Re: [PATCH 00/15] kasan: x86: arm64: risc-v: KASAN tag-based mode for x86

[Christoph Lameter (Ampere)]

[-- Attachment #1: Type: text/plain, Size: 1661 bytes --]

On Thu, 6 Feb 2025, Jessica Clarke wrote:

> On 5 Feb 2025, at 18:51, Christoph Lameter (Ampere) <cl@gentwo.org> wrote:
> > On Ampere Processor hardware there is no penalty since the logic is build
> > into the usual read/write paths. This is by design. There may be on other
> > platforms that cannot do this.
>
> You helpfully cut out all the explanation of where the performance
> penalty comes from. But if it’s as you say I can only assume your
> design chooses to stall all stores until they have actually written, in
> which case you have a performance cost compared with hardware that
> omitted MTE or optimises for non-synchronous MTE. The literature on MTE
> agrees that it is not no penalty (but can be low penalty). I don’t
> really want to have some big debate here about the ins and outs of MTE,
> it’s not the place for it, but I will stand up and point out that
> claiming MTE to be “no performance penalty” is misrepresentative of the
> truth

I cannot share details since this information has not been released to be
public yet. I hear that a whitepaper will be coming soon to explain this
feature. The AmpereOne processors have been released a couple of months
ago.

I also see that KASAN_HW_TAGS exist but this means that the tags can only
be used with CONFIG_KASAN which is a kernel configuration for debug
purposes.

What we are interested in is a *production* implementation with minimal
software overhead that will be the default on ARM64 if the appropriate
hardware is detected. That in turn will hopefully allow other software
instrumentation that is currently used to keep small objects secure and in
turn creates overhead.

Re: [PATCH 00/15] kasan: x86: arm64: risc-v: KASAN tag-based mode for x86

[Dave Hansen]

On 2/6/25 11:11, Christoph Lameter (Ampere) wrote:
> I also see that KASAN_HW_TAGS exist but this means that the tags can only
> be used with CONFIG_KASAN which is a kernel configuration for debug
> purposes.
> 
> What we are interested in is a *production* implementation with minimal
> software overhead that will be the default on ARM64 if the appropriate
> hardware is detected. 

Ahh, interesting. I'd assumed that once folks had in-hardware tag checks
that they'd just turn on CONFIG_KASAN and be happy.  Guess not!

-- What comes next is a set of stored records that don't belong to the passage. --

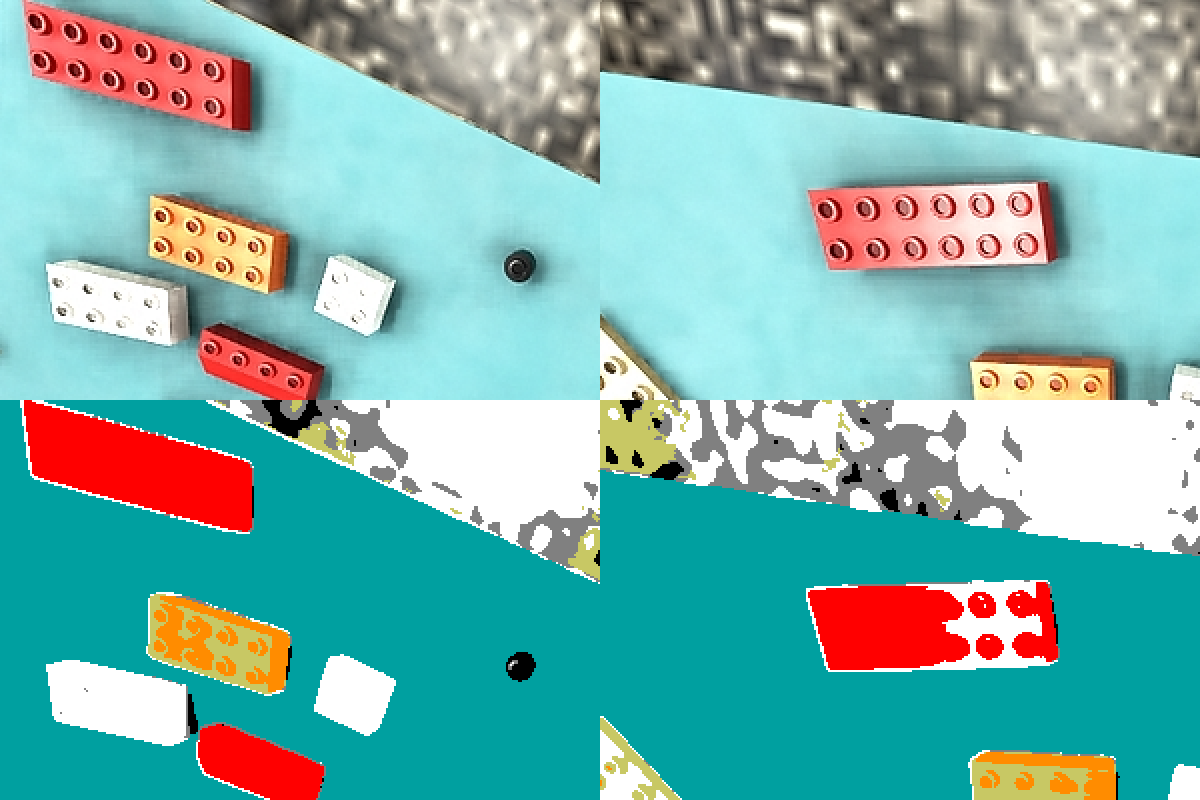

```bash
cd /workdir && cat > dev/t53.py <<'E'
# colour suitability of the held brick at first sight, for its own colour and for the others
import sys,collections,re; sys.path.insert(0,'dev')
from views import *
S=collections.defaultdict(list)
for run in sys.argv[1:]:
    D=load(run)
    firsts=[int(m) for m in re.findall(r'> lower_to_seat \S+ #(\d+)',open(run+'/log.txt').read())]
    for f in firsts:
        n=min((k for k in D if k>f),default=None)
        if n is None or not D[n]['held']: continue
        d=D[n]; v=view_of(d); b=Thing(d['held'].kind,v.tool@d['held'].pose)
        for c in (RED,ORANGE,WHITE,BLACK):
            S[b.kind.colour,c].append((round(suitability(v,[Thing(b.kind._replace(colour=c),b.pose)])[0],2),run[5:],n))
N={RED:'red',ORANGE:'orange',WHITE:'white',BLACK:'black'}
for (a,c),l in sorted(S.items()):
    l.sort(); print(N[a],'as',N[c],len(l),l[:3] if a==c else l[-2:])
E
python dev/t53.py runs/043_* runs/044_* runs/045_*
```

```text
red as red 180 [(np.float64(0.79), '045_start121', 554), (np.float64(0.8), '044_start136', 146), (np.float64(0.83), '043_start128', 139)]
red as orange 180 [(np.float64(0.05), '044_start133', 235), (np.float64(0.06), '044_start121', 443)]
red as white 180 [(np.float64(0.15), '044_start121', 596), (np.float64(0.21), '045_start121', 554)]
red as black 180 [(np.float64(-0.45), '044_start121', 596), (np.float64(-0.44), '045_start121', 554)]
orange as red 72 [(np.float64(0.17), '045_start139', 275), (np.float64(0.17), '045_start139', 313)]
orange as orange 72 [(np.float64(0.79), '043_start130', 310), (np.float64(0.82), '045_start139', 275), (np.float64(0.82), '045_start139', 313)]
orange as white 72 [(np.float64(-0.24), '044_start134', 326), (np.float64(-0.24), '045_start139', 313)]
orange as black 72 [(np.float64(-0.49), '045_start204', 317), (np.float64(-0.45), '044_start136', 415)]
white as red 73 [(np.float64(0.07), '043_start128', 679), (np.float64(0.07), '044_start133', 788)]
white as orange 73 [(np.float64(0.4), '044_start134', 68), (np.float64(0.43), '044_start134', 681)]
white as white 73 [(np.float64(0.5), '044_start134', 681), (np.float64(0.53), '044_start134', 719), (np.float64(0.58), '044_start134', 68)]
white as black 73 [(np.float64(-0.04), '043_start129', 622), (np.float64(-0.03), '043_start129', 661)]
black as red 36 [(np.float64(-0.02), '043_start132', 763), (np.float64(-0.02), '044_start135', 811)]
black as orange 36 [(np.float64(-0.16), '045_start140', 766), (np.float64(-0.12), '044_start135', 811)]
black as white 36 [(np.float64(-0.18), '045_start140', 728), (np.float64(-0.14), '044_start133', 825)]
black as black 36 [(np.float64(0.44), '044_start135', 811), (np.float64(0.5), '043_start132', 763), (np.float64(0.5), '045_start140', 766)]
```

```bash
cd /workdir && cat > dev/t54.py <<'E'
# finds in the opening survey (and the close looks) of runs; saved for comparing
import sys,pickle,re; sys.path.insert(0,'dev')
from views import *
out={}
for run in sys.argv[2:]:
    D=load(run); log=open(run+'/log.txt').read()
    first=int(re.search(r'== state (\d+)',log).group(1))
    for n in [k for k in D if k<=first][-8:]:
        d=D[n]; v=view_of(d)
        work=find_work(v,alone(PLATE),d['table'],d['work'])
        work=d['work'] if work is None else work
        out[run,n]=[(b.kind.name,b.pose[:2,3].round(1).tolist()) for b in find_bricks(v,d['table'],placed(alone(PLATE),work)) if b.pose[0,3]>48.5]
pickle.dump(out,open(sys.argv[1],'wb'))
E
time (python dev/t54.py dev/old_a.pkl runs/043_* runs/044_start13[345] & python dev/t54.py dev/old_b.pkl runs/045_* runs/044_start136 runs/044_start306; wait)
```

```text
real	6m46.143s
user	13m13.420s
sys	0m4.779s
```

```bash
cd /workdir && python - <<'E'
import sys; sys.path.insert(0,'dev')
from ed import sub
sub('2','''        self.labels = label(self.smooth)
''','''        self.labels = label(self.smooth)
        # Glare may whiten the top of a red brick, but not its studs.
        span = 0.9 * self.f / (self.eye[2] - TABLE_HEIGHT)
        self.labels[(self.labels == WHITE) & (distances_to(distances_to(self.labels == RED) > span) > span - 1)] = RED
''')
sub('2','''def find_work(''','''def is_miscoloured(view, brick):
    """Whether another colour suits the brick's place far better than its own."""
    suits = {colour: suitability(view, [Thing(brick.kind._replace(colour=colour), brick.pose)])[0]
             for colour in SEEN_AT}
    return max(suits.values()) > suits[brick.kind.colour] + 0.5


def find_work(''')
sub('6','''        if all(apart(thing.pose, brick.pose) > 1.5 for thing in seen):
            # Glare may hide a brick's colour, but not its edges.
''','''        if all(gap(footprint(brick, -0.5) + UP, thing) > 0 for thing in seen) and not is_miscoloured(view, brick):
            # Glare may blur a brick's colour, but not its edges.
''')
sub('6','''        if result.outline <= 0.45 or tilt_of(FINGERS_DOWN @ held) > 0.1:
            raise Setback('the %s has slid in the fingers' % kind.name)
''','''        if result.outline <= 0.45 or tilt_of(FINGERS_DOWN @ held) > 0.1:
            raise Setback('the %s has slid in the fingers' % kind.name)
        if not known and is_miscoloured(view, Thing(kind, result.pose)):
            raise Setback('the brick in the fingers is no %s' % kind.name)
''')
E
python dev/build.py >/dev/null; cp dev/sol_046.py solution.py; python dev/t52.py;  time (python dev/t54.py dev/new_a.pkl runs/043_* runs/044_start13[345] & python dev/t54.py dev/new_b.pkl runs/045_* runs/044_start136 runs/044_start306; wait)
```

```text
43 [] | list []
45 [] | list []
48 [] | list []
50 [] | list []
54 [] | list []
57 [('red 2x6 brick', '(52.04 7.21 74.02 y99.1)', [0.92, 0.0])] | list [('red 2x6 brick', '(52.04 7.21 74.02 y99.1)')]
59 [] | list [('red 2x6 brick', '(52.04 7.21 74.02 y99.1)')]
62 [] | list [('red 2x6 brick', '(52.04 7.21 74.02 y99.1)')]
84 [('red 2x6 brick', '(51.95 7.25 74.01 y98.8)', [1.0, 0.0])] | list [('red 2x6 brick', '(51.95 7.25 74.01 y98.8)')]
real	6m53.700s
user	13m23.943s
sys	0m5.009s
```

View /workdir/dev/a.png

> That in turn will hopefully allow other software instrumentation
> that is currently used to keep small objects secure and in turn
> creates overhead.
OK, so KASAN as-is is too broad. Are you saying that the kernel
_currently_ have "software instrumentation" like SLAB
redzoning/poisoning and you'd like to see MTE used to replace those?

Are you just interested in small objects?  What counts as small?  I
assume it's anything roughly <PAGE_SIZE.

Re: [PATCH 00/15] kasan: x86: arm64: risc-v: KASAN tag-based mode for x86

[Maciej Wieczor-Retman]

On 2025-02-06 at 13:41:29 -0800, Dave Hansen wrote:
>On 2/6/25 11:11, Christoph Lameter (Ampere) wrote:
>> I also see that KASAN_HW_TAGS exist but this means that the tags can only
>> be used with CONFIG_KASAN which is a kernel configuration for debug
>> purposes.
>> 
>> What we are interested in is a *production* implementation with minimal
>> software overhead that will be the default on ARM64 if the appropriate
>> hardware is detected. 
>
>Ahh, interesting. I'd assumed that once folks had in-hardware tag checks
>that they'd just turn on CONFIG_KASAN and be happy.  Guess not!
>
>> That in turn will hopefully allow other software instrumentation
>> that is currently used to keep small objects secure and in turn
>> creates overhead.
>OK, so KASAN as-is is too broad. Are you saying that the kernel
>_currently_ have "software instrumentation" like SLAB
>redzoning/poisoning and you'd like to see MTE used to replace those?

I share Andrey's opinion that in hardware KASAN mode (with MTE on arm64) after
disabling stacktraces (which in my tests in software tag-based mode took up ~90%
of the allocation - small kmalloc() - time) and tweaking the bigger allocations
there doesn't seem to be anything more left in KASAN that'd be slowing things
down.

Obviously this series deals with the tag-based mode which will suffer from all
the software instrumentation penalties to performance. So while it's still a
debugging feature at least it gains 2x-4x memory savings over the generic mode
already present on x86.

>
>Are you just interested in small objects?  What counts as small?  I
>assume it's anything roughly <PAGE_SIZE.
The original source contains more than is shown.